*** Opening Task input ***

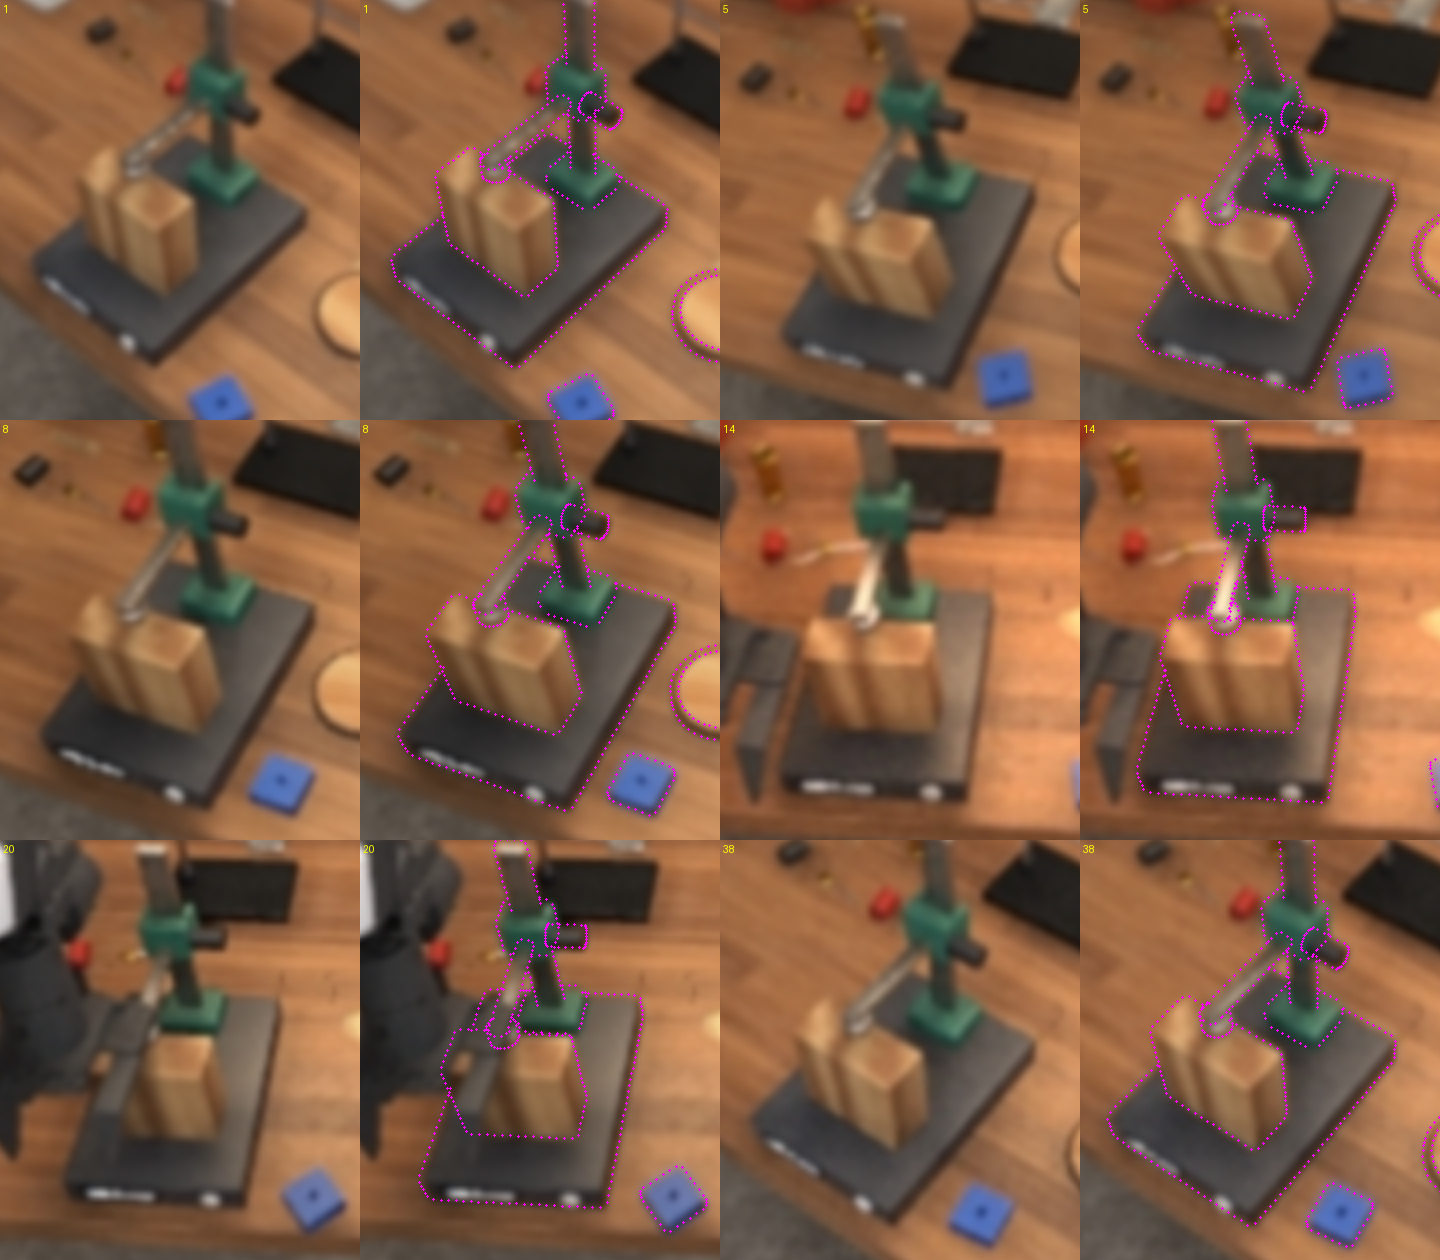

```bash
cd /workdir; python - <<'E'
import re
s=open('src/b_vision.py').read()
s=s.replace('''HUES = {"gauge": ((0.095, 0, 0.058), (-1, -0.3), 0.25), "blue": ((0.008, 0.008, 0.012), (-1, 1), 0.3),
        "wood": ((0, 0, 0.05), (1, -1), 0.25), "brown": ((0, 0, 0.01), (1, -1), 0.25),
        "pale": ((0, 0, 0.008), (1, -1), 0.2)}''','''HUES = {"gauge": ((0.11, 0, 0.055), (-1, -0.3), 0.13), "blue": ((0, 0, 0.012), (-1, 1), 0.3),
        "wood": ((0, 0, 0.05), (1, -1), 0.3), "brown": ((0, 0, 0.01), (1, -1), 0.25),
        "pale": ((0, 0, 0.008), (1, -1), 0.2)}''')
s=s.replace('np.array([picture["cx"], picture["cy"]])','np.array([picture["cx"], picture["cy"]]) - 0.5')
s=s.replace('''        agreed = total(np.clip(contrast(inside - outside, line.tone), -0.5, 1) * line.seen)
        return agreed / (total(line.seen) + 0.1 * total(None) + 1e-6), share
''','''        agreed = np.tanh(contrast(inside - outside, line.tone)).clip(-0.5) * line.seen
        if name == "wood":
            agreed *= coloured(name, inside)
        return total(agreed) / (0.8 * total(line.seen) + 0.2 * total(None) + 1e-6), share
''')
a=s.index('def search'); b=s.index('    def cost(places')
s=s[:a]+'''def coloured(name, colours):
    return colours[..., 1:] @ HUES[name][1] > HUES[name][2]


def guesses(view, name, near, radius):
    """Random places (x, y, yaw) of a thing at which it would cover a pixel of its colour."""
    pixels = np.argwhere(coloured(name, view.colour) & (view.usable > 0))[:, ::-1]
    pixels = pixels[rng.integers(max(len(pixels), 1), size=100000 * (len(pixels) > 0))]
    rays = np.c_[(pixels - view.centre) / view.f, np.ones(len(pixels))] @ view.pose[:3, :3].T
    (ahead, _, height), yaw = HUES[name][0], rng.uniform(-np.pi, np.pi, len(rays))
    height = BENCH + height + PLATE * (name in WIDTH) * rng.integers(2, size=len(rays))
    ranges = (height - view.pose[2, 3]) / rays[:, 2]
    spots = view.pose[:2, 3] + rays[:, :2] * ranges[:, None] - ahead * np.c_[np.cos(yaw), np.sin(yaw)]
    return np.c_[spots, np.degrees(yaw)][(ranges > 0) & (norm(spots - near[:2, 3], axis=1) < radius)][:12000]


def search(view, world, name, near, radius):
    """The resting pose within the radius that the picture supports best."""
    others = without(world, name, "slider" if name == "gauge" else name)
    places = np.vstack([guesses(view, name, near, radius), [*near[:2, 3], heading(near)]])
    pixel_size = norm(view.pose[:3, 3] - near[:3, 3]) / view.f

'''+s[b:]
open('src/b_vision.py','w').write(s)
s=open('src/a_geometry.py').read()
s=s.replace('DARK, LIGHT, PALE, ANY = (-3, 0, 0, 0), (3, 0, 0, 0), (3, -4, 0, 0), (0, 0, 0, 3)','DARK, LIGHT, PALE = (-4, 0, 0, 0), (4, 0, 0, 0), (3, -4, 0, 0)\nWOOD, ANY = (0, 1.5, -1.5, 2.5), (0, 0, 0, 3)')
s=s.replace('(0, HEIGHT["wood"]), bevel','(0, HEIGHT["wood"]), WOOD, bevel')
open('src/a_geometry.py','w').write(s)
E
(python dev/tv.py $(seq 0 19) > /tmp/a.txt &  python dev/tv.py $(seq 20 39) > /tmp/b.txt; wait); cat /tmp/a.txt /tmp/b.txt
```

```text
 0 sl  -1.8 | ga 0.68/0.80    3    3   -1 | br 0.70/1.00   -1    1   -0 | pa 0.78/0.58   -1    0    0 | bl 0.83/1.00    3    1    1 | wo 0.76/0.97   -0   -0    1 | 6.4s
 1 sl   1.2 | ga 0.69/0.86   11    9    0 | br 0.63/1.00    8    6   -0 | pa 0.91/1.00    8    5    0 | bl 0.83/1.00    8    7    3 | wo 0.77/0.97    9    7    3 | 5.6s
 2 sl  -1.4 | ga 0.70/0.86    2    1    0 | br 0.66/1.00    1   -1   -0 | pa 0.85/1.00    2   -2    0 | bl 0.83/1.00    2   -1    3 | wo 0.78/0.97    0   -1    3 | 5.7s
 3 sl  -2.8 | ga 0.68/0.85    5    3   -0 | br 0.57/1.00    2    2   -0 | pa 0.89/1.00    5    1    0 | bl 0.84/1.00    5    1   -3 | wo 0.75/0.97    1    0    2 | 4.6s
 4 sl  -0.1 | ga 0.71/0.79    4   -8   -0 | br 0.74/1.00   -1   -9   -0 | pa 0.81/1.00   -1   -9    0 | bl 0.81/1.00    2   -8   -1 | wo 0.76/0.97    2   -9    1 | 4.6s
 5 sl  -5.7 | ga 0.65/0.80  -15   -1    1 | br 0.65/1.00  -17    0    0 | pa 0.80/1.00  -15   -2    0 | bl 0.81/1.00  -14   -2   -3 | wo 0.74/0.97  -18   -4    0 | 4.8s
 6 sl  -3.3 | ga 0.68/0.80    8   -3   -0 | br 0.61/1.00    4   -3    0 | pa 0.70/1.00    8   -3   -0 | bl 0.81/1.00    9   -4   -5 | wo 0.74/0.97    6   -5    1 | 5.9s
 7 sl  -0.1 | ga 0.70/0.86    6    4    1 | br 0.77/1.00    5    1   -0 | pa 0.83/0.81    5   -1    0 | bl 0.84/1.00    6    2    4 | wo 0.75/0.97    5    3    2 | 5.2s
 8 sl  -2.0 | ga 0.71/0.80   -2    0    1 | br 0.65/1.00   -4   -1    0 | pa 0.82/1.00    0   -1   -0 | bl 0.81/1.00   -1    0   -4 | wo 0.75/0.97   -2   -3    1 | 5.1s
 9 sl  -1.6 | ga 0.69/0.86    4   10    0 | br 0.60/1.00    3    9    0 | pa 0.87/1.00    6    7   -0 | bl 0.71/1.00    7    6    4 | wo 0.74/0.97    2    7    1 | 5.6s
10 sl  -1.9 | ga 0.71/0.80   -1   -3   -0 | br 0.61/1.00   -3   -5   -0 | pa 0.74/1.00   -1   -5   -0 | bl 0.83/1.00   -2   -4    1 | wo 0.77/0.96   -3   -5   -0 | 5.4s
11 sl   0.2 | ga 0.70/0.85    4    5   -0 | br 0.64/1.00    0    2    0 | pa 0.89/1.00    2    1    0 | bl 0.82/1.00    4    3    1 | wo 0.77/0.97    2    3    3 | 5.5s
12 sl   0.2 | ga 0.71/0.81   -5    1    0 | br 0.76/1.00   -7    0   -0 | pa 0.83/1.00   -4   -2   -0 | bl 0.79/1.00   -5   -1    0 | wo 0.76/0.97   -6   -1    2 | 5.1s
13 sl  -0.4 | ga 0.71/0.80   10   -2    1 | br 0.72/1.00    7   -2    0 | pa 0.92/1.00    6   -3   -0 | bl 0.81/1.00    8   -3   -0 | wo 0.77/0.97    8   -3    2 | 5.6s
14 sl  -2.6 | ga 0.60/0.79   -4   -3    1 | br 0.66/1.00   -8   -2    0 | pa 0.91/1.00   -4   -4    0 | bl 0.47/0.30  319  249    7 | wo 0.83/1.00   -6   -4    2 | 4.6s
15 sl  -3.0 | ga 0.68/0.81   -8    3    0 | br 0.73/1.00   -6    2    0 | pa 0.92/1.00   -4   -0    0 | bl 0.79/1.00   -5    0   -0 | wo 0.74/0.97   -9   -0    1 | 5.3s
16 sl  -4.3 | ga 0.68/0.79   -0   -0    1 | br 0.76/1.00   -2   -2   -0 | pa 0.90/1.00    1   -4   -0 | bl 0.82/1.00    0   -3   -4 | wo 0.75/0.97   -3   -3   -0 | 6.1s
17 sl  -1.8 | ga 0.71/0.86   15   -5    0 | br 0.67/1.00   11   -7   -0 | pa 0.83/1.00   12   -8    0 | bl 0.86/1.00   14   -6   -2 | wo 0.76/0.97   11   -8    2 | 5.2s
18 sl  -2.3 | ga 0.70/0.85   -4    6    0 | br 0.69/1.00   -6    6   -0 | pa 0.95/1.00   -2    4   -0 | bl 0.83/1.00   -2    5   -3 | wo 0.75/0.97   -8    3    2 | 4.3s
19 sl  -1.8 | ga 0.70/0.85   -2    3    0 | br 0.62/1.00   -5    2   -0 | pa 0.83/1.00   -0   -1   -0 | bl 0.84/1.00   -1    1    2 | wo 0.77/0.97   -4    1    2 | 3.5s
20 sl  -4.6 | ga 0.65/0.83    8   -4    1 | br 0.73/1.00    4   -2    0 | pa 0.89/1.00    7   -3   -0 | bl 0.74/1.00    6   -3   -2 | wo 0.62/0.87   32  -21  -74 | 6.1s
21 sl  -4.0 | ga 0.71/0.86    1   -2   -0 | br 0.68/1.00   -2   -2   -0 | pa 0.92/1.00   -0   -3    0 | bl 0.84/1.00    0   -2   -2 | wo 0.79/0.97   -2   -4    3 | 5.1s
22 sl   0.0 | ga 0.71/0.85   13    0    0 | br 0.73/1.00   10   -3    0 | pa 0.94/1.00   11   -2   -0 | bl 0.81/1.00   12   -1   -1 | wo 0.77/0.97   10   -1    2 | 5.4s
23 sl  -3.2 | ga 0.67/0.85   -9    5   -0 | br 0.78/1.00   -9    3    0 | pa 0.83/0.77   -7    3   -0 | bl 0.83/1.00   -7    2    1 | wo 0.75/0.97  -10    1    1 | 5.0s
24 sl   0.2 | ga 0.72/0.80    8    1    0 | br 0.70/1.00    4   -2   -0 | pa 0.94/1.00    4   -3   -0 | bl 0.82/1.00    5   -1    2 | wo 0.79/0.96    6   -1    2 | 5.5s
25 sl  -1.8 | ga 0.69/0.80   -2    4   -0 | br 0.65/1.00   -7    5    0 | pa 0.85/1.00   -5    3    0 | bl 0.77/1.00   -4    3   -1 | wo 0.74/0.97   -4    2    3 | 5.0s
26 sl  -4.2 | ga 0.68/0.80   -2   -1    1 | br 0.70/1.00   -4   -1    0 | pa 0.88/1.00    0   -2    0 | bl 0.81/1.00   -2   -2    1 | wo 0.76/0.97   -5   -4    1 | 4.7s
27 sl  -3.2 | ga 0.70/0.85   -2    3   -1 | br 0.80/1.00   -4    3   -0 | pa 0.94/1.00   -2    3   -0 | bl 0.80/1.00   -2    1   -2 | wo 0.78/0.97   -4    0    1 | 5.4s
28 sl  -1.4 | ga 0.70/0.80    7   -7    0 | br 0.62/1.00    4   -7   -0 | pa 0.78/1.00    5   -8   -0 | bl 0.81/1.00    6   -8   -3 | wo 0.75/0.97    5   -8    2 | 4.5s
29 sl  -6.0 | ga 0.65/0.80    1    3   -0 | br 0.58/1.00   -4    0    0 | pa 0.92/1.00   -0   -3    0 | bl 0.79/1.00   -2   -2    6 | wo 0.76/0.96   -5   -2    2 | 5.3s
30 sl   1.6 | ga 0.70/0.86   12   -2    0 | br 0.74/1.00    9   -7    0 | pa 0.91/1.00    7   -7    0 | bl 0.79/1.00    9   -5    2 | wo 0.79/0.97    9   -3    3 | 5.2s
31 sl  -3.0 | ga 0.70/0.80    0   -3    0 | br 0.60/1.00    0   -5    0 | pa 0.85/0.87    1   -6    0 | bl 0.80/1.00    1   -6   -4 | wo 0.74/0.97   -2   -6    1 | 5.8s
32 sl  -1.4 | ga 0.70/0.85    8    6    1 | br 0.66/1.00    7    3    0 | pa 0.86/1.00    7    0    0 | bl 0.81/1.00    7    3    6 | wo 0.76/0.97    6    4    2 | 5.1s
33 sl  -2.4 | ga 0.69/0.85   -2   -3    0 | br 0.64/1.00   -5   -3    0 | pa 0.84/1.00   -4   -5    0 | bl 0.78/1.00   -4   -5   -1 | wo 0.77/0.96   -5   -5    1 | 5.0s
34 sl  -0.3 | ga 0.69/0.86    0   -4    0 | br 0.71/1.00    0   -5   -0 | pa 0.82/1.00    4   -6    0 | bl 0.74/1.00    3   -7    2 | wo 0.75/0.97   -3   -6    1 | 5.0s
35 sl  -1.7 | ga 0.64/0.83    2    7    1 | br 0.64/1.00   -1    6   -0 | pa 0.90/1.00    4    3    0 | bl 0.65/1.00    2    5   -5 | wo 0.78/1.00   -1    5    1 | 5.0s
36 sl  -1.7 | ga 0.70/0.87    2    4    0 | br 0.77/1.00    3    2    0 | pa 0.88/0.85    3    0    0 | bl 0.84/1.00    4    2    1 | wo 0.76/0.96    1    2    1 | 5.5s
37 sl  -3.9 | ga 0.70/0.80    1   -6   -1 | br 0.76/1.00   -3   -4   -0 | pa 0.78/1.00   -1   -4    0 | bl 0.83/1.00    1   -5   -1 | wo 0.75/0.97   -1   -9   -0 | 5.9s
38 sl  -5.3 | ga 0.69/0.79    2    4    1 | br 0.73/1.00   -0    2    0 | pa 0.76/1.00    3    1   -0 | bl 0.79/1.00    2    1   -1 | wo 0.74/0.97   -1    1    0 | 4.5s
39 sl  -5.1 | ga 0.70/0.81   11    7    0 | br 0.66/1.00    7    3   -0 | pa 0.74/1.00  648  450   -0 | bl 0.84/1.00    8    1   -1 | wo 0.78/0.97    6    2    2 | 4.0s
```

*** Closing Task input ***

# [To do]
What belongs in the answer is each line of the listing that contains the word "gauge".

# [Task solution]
s=s.replace('''HUES = {"gauge": ((0.095, 0, 0.058), (-1, -0.3), 0.25), "blue": ((0.008, 0.008, 0.012), (-1, 1), 0.3),
        "pale": ((0, 0, 0.008), (1, -1), 0.2)}''','''HUES = {"gauge": ((0.11, 0, 0.055), (-1, -0.3), 0.13), "blue": ((0, 0, 0.012), (-1, 1), 0.3),
    others = without(world, name, "slider" if name == "gauge" else name)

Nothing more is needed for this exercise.